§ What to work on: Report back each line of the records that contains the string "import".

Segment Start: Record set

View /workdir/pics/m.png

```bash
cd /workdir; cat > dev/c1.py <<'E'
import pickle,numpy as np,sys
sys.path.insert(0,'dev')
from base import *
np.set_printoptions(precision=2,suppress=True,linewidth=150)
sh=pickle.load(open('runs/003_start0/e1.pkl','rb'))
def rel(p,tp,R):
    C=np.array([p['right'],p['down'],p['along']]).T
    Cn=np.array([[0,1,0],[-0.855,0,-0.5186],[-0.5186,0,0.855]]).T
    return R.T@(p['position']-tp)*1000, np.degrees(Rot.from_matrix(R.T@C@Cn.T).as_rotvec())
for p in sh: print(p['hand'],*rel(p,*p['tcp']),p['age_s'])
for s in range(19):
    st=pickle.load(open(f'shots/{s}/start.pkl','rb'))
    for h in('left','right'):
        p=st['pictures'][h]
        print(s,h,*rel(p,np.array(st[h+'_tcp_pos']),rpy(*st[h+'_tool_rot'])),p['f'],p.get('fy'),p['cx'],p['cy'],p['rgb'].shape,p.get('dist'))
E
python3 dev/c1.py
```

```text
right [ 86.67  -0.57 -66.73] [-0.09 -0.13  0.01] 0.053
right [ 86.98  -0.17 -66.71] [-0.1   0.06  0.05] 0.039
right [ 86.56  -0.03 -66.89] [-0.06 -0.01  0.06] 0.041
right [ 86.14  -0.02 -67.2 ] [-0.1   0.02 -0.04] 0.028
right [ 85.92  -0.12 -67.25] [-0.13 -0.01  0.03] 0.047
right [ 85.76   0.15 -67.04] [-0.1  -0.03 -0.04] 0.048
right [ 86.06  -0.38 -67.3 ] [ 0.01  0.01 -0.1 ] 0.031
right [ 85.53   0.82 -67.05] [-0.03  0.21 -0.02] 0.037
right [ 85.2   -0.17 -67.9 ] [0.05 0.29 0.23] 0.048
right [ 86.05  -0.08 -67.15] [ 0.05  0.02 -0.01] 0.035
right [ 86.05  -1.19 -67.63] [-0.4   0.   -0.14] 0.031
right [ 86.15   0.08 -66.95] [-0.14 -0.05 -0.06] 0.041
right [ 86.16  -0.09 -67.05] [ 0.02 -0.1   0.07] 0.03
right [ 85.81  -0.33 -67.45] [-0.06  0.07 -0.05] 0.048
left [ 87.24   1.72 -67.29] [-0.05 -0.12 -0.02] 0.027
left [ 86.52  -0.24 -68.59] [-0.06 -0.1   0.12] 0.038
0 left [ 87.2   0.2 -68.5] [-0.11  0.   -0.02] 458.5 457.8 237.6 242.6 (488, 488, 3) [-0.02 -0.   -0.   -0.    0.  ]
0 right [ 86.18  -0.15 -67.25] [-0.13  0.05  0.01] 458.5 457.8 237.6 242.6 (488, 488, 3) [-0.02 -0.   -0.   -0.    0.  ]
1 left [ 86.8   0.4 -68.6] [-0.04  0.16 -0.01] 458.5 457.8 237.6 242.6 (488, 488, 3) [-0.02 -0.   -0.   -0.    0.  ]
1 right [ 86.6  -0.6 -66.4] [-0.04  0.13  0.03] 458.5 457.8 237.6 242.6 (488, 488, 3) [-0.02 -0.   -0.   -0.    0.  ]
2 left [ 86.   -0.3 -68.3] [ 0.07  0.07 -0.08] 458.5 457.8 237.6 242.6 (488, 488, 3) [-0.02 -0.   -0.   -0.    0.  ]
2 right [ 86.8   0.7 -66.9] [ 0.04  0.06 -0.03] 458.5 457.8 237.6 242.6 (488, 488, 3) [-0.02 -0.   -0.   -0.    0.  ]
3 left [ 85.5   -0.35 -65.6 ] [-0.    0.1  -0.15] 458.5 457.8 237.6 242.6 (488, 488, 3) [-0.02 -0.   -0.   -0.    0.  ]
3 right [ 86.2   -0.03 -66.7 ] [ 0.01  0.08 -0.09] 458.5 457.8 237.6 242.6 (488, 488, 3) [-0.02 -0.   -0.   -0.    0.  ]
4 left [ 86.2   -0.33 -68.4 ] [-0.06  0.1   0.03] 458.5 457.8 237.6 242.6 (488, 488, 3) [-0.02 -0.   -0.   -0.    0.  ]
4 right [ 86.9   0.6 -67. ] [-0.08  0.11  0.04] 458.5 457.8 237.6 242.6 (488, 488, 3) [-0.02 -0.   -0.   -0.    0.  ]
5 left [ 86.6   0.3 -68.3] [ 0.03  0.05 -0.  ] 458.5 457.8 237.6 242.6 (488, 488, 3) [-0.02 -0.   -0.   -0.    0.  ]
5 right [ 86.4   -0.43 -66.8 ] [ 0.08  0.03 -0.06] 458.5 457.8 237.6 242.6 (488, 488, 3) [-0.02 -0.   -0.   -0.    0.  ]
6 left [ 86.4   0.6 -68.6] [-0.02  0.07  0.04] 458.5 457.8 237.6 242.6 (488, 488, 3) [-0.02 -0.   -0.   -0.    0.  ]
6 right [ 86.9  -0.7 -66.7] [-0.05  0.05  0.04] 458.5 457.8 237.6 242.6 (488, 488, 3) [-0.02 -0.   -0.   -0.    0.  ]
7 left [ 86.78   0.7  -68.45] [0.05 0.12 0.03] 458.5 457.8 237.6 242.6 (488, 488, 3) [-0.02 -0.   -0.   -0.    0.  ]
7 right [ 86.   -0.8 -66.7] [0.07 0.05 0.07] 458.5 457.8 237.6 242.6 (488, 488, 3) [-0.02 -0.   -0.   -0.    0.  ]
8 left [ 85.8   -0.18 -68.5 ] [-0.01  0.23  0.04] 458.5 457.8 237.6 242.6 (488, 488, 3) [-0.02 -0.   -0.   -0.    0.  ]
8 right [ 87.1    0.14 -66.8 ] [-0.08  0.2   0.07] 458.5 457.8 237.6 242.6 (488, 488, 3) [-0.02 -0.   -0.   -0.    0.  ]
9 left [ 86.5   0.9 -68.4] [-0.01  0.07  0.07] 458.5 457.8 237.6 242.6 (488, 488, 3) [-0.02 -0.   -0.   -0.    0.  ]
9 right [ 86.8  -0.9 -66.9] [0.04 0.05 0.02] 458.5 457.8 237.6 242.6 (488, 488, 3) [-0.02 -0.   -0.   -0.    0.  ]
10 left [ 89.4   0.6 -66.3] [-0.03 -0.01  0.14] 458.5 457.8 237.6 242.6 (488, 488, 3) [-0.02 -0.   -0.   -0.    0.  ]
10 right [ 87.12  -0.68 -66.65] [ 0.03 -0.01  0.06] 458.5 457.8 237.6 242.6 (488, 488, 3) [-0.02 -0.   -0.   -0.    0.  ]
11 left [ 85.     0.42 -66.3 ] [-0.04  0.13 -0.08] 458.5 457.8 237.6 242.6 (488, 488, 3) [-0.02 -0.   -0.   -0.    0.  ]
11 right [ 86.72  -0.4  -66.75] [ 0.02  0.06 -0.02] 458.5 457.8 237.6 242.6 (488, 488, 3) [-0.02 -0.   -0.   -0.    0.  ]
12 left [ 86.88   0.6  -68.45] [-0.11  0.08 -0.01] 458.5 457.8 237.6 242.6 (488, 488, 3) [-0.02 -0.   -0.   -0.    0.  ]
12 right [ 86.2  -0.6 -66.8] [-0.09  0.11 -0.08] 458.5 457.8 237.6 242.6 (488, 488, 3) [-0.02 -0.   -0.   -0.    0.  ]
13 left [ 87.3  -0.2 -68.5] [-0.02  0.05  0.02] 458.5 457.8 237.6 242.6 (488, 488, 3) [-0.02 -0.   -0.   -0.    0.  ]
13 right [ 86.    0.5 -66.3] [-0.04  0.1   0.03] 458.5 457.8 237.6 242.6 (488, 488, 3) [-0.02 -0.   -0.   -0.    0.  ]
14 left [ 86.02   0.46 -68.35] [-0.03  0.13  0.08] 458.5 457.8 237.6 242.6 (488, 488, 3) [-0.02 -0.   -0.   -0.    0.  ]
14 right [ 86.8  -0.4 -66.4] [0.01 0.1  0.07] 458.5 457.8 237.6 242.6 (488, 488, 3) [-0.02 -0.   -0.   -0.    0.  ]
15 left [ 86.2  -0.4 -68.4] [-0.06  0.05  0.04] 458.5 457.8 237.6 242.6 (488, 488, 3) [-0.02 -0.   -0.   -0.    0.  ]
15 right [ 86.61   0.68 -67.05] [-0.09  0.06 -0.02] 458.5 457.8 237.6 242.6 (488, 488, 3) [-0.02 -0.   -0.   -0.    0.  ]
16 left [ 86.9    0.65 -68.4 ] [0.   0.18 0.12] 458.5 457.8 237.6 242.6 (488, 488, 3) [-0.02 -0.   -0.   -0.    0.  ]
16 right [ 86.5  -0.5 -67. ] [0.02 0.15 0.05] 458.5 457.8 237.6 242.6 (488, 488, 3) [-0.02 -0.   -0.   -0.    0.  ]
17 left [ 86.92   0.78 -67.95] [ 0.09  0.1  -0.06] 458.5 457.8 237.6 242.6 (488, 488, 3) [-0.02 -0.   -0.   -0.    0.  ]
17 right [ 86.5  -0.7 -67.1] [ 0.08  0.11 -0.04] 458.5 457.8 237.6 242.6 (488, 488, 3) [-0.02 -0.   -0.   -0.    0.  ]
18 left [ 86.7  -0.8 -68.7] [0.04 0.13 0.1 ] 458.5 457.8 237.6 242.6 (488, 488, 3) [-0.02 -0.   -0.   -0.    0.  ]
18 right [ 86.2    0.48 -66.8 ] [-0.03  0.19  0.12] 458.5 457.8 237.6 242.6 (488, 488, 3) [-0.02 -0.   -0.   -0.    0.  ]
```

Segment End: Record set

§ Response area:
import pickle,numpy as np,sys
from base import *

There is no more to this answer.